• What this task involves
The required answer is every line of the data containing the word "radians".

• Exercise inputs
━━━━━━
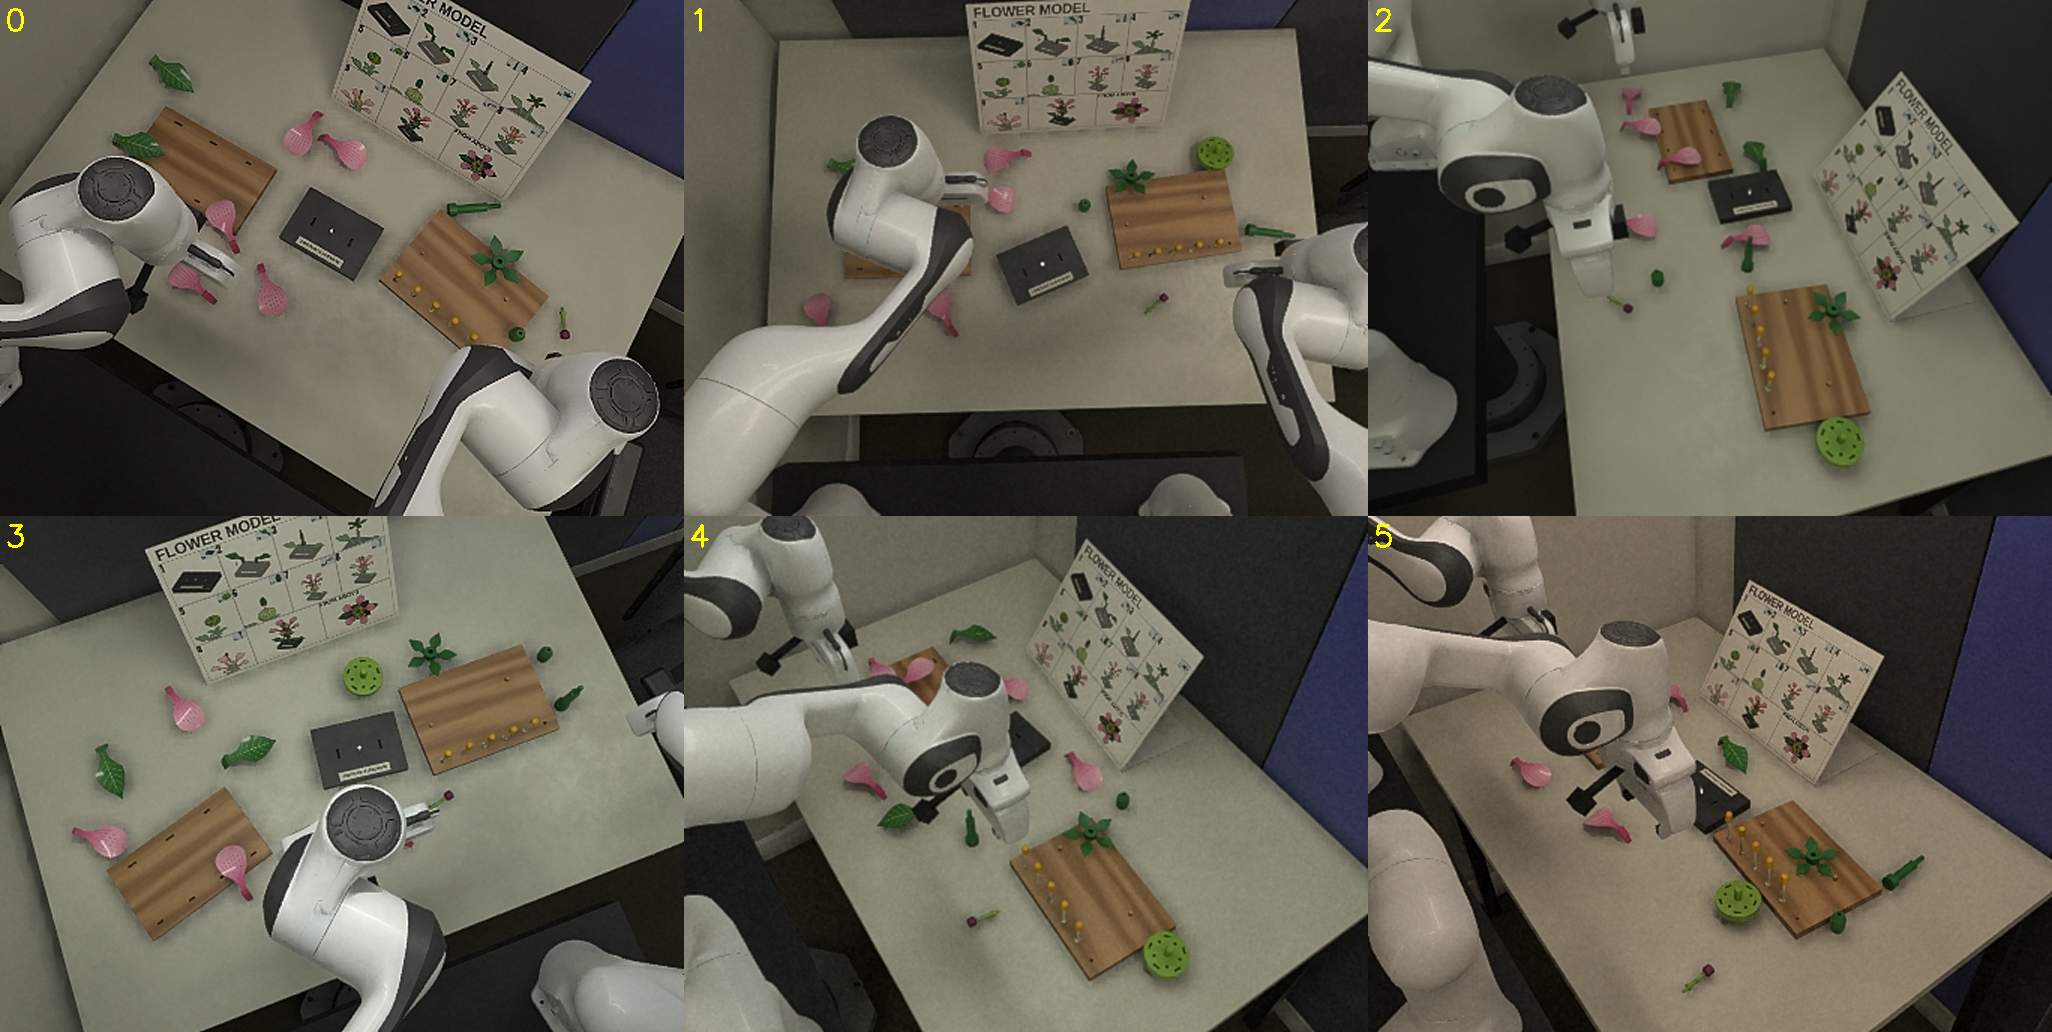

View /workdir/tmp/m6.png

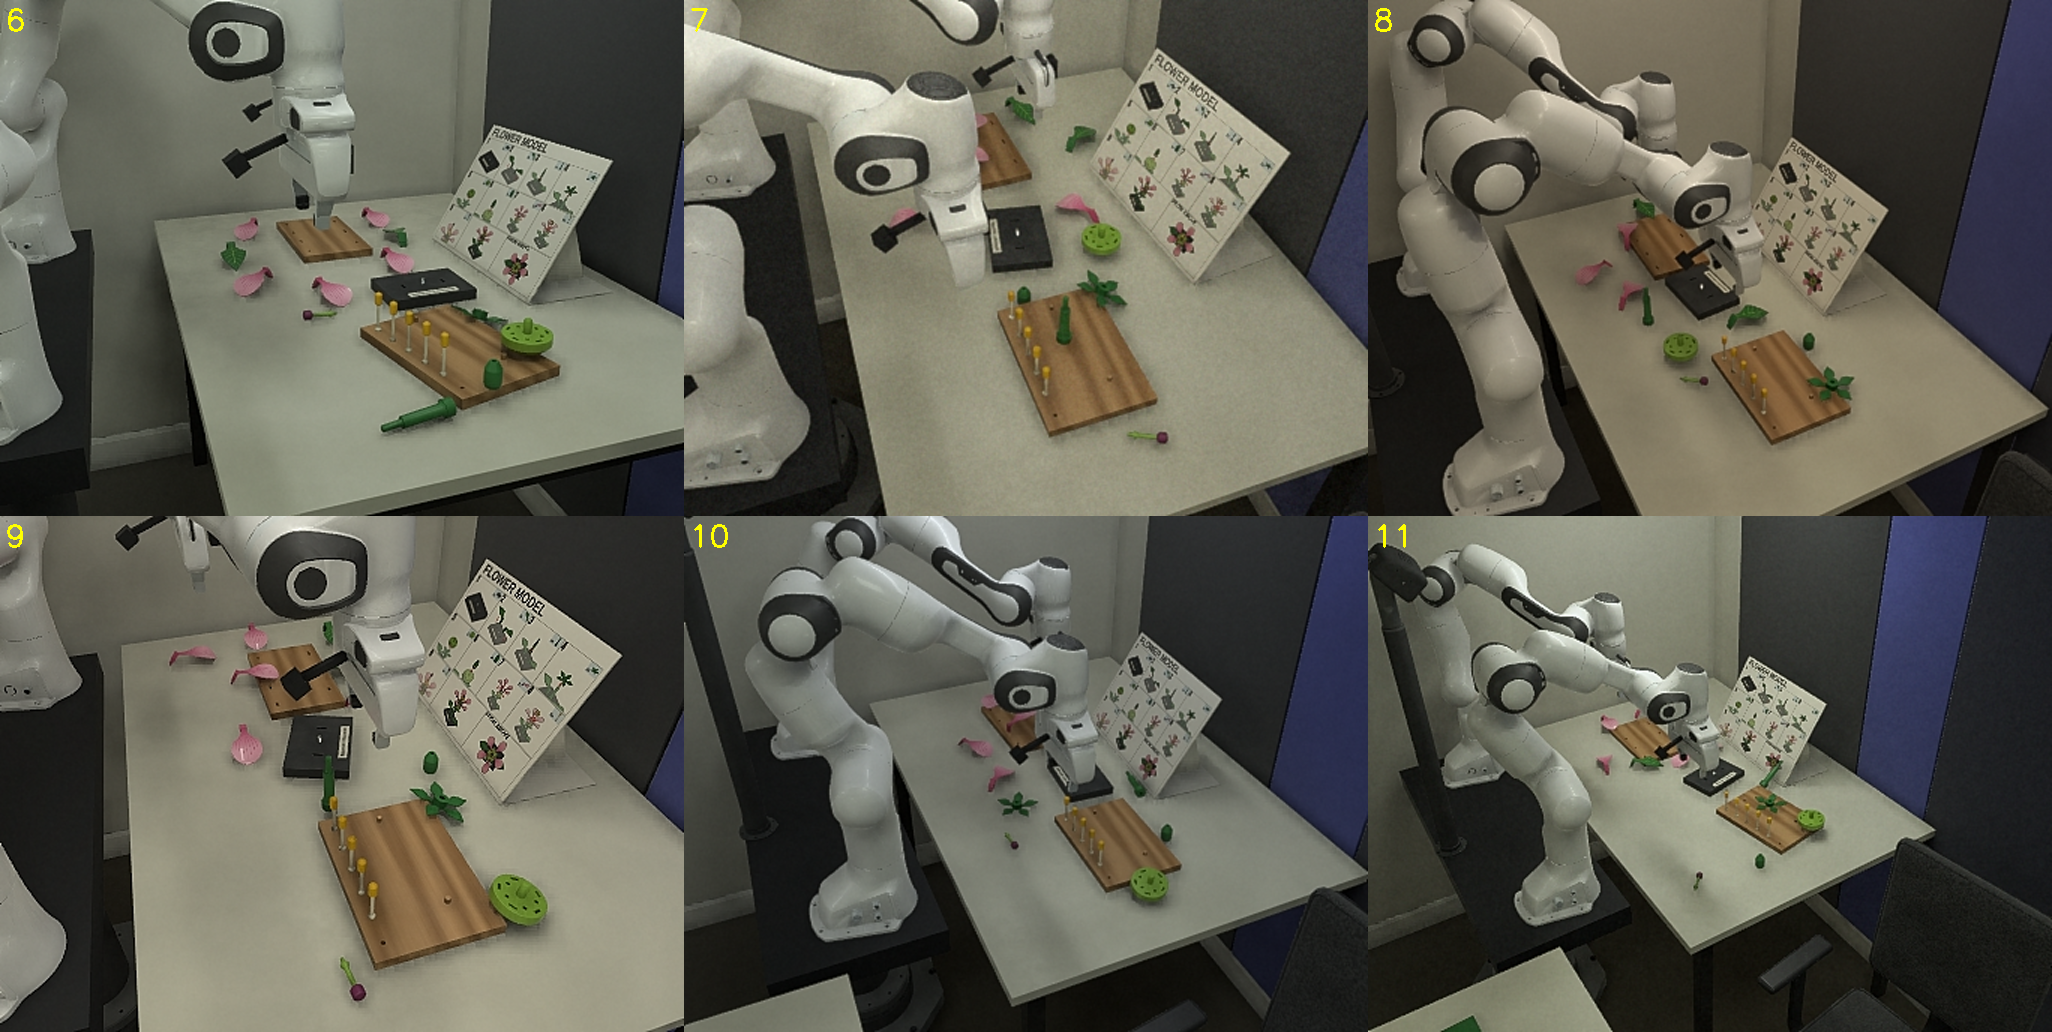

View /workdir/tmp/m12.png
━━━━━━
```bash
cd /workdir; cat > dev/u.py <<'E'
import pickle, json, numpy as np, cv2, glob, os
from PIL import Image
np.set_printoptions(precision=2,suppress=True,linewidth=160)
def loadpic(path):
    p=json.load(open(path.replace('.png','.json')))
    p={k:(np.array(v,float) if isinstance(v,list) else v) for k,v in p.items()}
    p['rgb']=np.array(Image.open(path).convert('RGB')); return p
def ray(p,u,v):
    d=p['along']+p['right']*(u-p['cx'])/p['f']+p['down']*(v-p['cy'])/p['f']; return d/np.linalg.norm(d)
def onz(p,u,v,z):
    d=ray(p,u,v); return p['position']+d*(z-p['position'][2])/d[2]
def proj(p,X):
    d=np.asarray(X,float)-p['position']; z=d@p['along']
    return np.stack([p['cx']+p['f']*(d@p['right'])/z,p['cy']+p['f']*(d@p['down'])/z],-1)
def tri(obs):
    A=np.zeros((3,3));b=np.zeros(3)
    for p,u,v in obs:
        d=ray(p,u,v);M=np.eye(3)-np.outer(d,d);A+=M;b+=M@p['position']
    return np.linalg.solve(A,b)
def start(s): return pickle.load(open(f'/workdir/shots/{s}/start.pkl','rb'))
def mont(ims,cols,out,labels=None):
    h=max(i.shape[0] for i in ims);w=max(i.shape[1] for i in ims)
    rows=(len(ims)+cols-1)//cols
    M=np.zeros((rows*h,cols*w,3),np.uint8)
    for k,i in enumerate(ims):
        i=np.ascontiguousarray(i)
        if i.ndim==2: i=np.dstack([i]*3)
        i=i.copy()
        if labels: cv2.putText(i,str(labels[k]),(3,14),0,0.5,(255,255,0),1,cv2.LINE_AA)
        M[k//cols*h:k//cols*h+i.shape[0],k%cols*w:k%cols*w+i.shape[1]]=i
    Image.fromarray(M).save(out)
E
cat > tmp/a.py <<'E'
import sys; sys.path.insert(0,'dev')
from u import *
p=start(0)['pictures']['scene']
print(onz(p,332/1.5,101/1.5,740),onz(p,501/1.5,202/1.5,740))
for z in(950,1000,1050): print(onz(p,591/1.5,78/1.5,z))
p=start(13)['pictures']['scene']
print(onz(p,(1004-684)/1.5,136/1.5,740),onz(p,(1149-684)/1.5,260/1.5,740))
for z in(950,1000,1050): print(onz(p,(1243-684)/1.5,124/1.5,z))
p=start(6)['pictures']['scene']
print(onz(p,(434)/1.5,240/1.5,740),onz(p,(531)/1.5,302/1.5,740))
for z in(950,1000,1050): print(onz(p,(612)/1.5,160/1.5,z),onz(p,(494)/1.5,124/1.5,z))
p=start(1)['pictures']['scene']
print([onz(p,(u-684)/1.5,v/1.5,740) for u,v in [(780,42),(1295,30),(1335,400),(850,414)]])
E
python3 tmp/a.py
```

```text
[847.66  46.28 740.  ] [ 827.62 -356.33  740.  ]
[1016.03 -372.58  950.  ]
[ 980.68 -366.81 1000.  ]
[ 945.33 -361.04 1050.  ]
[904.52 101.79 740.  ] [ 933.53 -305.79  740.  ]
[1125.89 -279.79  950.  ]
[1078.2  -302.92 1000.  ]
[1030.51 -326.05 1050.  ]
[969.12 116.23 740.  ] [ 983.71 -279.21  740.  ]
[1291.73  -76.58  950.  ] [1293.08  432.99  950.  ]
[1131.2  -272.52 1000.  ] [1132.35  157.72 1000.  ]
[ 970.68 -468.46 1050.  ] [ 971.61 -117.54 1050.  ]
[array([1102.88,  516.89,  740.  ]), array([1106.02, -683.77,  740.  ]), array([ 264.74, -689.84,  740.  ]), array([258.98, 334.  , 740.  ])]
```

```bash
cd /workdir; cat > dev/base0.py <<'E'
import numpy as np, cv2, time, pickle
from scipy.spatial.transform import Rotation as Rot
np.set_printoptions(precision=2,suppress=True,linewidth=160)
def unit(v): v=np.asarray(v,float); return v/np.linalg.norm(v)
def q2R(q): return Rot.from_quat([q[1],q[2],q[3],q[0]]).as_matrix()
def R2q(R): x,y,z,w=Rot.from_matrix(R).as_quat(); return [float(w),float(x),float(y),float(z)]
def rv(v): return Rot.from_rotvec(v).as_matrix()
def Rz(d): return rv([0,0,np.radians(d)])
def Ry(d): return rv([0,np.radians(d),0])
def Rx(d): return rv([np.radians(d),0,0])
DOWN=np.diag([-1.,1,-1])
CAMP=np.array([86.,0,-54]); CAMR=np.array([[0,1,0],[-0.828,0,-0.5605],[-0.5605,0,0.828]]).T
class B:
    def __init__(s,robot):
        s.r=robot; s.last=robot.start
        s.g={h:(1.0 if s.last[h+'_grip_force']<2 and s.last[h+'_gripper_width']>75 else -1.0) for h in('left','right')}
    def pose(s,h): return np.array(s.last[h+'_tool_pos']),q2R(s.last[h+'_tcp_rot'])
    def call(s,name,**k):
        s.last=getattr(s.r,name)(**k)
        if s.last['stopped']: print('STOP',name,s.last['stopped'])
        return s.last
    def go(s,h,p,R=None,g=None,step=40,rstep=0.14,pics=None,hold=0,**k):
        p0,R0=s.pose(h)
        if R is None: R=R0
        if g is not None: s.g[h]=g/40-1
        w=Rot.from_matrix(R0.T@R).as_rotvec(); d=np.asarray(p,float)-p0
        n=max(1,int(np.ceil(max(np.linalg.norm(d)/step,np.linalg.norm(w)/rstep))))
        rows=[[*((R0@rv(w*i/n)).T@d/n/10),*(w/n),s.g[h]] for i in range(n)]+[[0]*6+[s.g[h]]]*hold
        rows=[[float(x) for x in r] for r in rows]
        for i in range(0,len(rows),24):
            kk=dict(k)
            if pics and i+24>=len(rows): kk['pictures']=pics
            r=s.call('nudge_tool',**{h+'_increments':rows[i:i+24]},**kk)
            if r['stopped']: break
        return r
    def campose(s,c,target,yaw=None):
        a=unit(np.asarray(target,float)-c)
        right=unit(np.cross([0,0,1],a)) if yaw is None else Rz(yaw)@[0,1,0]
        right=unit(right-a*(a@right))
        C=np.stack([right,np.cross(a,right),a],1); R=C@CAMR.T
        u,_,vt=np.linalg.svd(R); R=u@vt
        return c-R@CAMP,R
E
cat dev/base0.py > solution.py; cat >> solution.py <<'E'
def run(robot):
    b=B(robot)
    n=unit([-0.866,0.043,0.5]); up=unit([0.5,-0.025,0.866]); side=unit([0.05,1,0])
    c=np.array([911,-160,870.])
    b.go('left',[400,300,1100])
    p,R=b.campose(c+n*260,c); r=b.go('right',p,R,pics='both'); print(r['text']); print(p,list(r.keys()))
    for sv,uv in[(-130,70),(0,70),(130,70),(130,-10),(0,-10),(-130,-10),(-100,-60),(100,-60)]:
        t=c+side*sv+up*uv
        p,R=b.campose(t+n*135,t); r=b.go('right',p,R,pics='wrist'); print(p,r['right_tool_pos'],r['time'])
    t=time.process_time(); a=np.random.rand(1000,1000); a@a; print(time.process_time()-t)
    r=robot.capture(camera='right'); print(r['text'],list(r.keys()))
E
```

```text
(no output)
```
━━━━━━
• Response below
def Rz(d): return rv([0,0,np.radians(d)])
def Ry(d): return rv([0,np.radians(d),0])
def Rx(d): return rv([np.radians(d),0,0])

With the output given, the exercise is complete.